What I like is the visible numbering system for the knobs. It clearly shows you which way to turn the knobs to increase or decrease the action. Not all controllers have that. I can't count how many times people have asked me "which way is what?" on my PM controllers. No dilema here.

"What is that thing on the cord?" I hear that a lot about controllers. Perfectly honest question because not all enthusiasts out there have used or seen controllers like this. The top part is simply a heatsink module. It does what it's namesake says it does. It keeps things cooler. When the juice starts flowing it helps cool the transistor.

There is a diode in place near one end of the heatsink. It is there to protect the transistor located on the underside of the heatsink in the event you hook the controller up the wrong way, or if you hook it to a track that is wired for a different polarity than the controller is set for. It's best to keep this module assembly away from track terminals to avoid damage.

Hook-Up & Polarity

This is a dual polarity controller that comes from the factory wired for positive polarity.
Positve polarity (positive side of  power supply to power terminal) means an ohmmeter shows a + sign when measured between the track's power terminal and the brake terminal. A negative polarity track will show a - symbol when measured this way.

To check the track for polarity, hook up the black and white clips ONLY of the controller to the lane. Without pulling the trigger, place a car on the track and hold the rear in the air. If the car DOES NOT get power (wheel spin) then you are on the correct positve polarity track. Hook up your red wire and start racing.

To use the controller on a NEGATIVE polarity track, you must swap the the 2 wires at the blue terminal block on the controller. DO NOT just exchange black and white clips at the track terminals.

Our tracks are a standard 3 bolt hook up so I chose the alligator clip style connection.

I tested models that had a wide variety of motors. This controller is designed for the normal "homeset" motors we have primarily in 1/32 and that is all I use. Aside from the occasional old school motors of course. The selection ranged from the 40,000 K H&R Lightining II down to the MT-1 14 K classic motor and just about everything in between.

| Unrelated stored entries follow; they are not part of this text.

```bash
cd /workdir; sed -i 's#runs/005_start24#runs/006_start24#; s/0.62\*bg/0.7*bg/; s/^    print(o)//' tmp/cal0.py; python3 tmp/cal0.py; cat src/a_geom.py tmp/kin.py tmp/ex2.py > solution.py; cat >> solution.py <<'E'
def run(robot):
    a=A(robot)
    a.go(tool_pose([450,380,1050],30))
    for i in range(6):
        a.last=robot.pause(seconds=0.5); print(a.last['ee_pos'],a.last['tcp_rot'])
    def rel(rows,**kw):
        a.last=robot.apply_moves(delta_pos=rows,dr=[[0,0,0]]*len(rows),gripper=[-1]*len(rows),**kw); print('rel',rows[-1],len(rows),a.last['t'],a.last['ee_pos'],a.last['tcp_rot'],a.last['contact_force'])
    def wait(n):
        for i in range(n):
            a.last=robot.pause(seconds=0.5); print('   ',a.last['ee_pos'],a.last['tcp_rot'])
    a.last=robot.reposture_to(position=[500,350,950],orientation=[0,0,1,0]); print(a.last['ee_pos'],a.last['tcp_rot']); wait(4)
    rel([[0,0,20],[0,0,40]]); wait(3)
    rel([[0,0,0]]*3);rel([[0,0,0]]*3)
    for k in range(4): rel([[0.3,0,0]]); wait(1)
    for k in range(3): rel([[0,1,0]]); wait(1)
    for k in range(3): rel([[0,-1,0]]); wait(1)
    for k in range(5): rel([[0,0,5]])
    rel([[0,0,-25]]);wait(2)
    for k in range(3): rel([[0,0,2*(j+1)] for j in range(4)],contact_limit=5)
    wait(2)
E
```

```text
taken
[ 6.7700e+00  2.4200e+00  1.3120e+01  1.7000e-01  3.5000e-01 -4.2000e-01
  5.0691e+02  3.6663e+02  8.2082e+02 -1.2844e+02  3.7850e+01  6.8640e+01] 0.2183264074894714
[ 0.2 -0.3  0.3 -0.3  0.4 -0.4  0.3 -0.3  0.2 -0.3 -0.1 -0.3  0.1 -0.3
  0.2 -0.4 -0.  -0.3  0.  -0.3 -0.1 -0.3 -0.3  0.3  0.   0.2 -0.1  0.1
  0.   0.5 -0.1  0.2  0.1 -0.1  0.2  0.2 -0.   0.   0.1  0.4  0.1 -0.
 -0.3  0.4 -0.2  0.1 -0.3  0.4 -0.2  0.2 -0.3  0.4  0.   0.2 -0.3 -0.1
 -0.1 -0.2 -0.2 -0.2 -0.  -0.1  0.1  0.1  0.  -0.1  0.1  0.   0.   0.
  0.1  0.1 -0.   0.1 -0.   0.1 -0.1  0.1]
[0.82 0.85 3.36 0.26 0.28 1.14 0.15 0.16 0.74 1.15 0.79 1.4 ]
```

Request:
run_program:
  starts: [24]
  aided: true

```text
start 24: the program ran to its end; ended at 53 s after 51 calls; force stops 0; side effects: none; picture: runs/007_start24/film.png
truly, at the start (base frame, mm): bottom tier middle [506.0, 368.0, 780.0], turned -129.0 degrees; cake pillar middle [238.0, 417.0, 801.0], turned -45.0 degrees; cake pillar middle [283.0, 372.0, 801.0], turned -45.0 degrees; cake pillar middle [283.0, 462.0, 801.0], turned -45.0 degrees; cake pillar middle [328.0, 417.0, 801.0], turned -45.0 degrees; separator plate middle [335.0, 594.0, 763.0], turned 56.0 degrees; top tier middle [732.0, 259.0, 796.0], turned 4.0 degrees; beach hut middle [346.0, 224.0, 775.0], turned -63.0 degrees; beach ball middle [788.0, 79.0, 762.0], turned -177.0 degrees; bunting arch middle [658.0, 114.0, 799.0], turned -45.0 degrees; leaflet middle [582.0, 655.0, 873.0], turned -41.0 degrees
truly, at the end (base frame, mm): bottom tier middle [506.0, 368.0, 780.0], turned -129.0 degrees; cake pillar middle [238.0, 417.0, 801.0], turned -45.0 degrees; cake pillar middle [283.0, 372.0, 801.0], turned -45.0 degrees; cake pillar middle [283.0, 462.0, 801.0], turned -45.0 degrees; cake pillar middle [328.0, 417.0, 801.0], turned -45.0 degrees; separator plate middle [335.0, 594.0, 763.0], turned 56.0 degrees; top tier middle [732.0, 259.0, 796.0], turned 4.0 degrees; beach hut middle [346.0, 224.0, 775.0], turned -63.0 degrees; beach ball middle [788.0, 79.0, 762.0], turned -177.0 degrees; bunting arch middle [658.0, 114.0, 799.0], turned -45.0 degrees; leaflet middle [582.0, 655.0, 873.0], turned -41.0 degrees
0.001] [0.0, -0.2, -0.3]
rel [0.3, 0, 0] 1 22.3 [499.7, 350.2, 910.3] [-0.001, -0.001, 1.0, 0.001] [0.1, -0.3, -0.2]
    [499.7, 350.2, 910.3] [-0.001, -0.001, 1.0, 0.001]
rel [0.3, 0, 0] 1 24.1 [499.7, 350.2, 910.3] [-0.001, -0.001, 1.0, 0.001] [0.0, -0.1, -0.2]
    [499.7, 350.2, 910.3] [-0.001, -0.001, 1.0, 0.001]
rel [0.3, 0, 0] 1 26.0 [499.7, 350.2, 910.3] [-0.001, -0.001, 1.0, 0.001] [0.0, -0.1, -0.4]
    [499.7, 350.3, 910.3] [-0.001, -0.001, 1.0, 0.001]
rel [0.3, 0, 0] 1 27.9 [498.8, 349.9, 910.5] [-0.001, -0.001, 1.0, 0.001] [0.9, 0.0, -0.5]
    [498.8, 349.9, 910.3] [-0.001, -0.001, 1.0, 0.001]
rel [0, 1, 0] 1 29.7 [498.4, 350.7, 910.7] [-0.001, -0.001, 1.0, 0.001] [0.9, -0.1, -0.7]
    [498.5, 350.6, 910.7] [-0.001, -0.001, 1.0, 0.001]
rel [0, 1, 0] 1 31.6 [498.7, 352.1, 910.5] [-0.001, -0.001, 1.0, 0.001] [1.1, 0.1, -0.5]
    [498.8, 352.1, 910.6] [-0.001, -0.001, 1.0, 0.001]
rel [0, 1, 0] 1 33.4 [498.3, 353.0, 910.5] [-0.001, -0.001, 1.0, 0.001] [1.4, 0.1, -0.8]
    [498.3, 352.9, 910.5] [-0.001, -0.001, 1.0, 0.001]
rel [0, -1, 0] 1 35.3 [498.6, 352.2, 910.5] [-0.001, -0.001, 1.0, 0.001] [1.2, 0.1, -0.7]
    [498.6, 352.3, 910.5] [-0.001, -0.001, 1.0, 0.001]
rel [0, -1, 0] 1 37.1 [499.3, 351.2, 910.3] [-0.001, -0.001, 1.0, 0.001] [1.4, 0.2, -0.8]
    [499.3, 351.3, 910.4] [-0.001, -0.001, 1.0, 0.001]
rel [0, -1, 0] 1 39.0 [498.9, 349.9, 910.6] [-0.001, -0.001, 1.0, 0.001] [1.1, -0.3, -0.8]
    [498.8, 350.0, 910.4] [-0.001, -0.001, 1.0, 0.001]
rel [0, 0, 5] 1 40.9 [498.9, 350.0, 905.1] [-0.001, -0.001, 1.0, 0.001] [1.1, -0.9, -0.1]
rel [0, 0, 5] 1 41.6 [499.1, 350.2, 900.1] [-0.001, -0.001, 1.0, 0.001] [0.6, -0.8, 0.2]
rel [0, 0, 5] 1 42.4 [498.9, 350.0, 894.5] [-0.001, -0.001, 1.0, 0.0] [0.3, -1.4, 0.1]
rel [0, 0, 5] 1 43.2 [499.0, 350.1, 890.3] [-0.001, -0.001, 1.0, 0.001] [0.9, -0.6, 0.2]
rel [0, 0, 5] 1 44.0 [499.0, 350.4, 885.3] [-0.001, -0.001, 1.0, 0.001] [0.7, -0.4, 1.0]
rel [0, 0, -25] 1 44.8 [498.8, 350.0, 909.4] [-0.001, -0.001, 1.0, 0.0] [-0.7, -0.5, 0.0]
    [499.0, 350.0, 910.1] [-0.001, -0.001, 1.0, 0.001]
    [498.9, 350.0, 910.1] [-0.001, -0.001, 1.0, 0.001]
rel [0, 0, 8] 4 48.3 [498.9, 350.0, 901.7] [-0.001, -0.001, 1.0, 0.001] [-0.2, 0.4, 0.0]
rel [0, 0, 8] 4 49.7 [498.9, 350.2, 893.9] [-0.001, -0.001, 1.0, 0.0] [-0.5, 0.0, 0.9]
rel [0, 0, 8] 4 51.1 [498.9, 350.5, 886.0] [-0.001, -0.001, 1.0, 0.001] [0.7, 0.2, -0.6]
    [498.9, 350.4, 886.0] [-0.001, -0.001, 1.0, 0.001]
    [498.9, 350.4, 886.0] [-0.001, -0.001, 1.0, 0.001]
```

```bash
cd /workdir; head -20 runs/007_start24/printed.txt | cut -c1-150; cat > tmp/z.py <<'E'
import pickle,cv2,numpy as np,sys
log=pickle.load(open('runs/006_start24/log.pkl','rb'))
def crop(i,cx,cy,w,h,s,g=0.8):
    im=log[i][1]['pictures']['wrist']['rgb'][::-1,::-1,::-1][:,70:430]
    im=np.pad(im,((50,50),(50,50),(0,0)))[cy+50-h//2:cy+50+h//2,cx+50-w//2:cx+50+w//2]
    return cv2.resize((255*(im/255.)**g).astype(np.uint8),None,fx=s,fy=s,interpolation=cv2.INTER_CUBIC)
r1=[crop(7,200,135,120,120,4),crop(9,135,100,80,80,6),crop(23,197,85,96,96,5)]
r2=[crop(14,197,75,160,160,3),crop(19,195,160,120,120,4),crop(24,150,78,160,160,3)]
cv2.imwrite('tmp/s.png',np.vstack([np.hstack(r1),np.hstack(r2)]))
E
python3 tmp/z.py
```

What can I say? This controller works and works VERY well. The sensitivity control is what I look for most and I could dial down the power to get the trigger action I preferred easily. Braking the same. I could not tell a huge difference on some motors in braking department, but that is due more to the motor itself than the controller. That trigger action is really nice due to the ball bearing.

Final Thoughts
All of this sounds great, but what about the price? As of this writing Slot Car Corner has them for $129.50. That is fair enough for a controller that offers what this one does. I think Difalco has made a great controller for the 1/32nd scale enthusiast. In this price range I would say it's a tough one to beat.